In 1980, Zimbabwe gained independence and the various improvements that had taken place between 1972 and independence had turned RISCO into the biggest iron and steel smelter in the southern hemisphere and this gem was now grudgingly handed over to Africans, to the disdain of the West.
The new black government took over RISCO and renamed it ZISCO.
Immediately, many white Rhodesian technicians left, including Austrian Kurt Kuhn, the CEO who had helped Rhodesia bust sanctions over the period of UN sanctions.
He moved back to the Austrian iron and steel parastatal Voest-Alpine, and in 1982, the Zimbabwean Government asked him to return to take over operations.
Kuhn came back with staff from Voest-Alpine to initiate a US$200 million upgrade of ZISCO that was also undertaken by Voest without any competitive bids.
Many critics of Kuhn say about US$50 million of the work could have been done locally by Zimbabwean companies, but all of it was given to the Austrian company which, in exchange, brought staff (recruited by Kuhn’s recruitment agency) to train and transfer skills to locals.
The new Government had strategically forgone local content manufacturing for the Austrians to train and transfer skills to the locals at hefty commissions for Kuhn and Voest.
At about this same time, the new Government took over a broke Rhodesian treasury, and almost all industrial sectors in the country had outdated machines and technology due to 12 years of sanctions, 17 years of high indebtedness, while many parts of the country were destroyed by 17 years of war and in need of reconstruction.

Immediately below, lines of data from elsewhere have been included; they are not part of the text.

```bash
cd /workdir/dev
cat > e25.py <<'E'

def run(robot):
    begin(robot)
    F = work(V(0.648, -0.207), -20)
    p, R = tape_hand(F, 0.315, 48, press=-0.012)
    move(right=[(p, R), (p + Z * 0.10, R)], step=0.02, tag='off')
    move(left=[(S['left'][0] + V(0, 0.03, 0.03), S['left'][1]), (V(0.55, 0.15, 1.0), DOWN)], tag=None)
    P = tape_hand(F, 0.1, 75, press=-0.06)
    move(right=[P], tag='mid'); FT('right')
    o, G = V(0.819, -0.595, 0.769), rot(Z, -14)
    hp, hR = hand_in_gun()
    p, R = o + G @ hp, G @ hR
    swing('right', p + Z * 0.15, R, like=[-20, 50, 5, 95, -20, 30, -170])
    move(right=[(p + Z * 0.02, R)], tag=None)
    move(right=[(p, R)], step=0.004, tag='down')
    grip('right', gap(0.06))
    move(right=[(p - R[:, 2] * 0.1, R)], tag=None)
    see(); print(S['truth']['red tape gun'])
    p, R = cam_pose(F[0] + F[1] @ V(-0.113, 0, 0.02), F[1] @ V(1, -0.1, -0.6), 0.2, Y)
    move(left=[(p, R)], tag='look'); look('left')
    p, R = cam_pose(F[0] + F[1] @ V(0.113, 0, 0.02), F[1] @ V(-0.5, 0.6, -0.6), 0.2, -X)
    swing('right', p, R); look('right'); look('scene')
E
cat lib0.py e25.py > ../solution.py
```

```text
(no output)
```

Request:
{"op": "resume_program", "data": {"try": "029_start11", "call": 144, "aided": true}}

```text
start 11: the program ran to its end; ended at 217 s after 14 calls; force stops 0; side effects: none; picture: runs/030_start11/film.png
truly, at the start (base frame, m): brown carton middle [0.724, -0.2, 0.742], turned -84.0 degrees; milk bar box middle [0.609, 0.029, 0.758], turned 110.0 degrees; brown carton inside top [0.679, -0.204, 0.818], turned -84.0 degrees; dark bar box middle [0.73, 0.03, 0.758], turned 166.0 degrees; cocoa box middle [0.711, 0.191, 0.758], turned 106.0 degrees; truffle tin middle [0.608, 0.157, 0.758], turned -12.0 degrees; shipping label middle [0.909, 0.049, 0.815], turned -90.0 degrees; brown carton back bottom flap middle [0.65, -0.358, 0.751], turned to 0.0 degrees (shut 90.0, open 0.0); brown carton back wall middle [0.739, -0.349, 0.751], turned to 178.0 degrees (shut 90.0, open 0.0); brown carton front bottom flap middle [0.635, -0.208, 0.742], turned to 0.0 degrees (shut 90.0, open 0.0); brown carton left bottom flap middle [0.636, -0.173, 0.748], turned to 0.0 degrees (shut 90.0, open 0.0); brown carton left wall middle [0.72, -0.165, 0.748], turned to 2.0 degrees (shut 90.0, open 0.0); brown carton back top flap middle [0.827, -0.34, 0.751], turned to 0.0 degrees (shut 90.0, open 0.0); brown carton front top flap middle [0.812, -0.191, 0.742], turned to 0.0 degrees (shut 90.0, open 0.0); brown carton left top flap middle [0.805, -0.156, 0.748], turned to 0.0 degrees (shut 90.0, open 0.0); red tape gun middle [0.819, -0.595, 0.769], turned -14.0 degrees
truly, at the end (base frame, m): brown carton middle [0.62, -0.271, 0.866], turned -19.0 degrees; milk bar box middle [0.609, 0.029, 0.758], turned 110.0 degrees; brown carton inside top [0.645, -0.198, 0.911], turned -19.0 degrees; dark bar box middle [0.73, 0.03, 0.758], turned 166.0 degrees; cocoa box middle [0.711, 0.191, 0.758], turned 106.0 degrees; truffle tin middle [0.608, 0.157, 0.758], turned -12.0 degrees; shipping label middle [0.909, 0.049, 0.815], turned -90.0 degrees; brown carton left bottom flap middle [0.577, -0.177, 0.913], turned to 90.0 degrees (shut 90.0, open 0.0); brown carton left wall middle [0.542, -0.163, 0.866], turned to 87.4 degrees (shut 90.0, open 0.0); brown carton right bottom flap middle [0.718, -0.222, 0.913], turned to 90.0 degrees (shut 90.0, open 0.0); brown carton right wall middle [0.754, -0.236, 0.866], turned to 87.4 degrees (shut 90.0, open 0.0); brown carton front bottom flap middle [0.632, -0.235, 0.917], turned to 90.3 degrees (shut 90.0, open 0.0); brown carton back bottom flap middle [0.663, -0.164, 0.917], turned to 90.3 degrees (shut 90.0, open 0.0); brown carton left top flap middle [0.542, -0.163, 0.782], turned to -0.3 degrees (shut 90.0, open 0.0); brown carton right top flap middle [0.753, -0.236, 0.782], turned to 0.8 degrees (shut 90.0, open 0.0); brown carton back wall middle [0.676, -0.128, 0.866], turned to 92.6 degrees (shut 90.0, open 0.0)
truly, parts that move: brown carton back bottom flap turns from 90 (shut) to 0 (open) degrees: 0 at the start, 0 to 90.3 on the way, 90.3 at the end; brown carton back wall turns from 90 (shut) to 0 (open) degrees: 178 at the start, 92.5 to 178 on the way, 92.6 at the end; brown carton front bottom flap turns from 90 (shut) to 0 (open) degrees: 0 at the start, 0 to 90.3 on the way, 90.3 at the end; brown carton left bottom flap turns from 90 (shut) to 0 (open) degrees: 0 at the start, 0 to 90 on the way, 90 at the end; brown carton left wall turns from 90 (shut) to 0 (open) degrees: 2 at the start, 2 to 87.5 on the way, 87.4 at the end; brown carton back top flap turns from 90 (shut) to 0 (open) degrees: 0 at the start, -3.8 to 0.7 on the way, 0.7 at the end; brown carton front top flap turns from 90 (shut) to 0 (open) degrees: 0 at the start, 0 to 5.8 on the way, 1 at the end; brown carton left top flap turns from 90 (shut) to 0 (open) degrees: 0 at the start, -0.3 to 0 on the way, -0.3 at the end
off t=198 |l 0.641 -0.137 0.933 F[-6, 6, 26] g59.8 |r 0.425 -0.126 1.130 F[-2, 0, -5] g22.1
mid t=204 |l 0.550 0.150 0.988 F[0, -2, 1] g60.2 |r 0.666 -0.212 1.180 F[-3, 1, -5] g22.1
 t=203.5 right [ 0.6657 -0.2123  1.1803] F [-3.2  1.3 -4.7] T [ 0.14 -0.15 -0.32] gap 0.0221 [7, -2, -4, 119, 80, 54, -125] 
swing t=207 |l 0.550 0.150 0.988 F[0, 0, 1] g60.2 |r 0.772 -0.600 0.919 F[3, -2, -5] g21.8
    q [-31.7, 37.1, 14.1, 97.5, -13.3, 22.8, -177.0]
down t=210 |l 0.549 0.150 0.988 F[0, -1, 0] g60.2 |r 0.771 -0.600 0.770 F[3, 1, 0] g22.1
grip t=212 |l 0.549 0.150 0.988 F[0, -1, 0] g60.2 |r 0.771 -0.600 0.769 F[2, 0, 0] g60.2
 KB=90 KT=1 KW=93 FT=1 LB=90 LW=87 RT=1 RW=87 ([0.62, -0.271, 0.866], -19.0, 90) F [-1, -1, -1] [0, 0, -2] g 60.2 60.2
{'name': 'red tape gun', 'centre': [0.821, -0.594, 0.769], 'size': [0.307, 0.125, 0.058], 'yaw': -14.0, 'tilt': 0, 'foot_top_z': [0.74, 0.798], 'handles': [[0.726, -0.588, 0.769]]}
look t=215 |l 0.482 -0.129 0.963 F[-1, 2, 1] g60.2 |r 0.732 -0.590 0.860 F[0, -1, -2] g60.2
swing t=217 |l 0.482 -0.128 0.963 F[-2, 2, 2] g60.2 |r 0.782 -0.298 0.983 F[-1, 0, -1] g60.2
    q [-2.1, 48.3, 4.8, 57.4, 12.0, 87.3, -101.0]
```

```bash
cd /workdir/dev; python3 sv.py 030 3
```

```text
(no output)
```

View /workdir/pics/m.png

To begin the reconstruction project, the new Government went about trying to borrow money from the IMF and the Paris Club to reconstruct and develop a broke and war damaged economy left behind with a huge debt of $700 million ($2,7 billion today) by the Rhodesian government.
The IMF and World Bank, in 1980, declined to give Zimbabwe loans to retool most parastatals, including the likes of Feruka Refinery, which was in need of about $2 billion to upgrade.
Instead, they advised the Government that it was more cost effective to import fuel and other industrialised products, while focusing on resource extraction and export.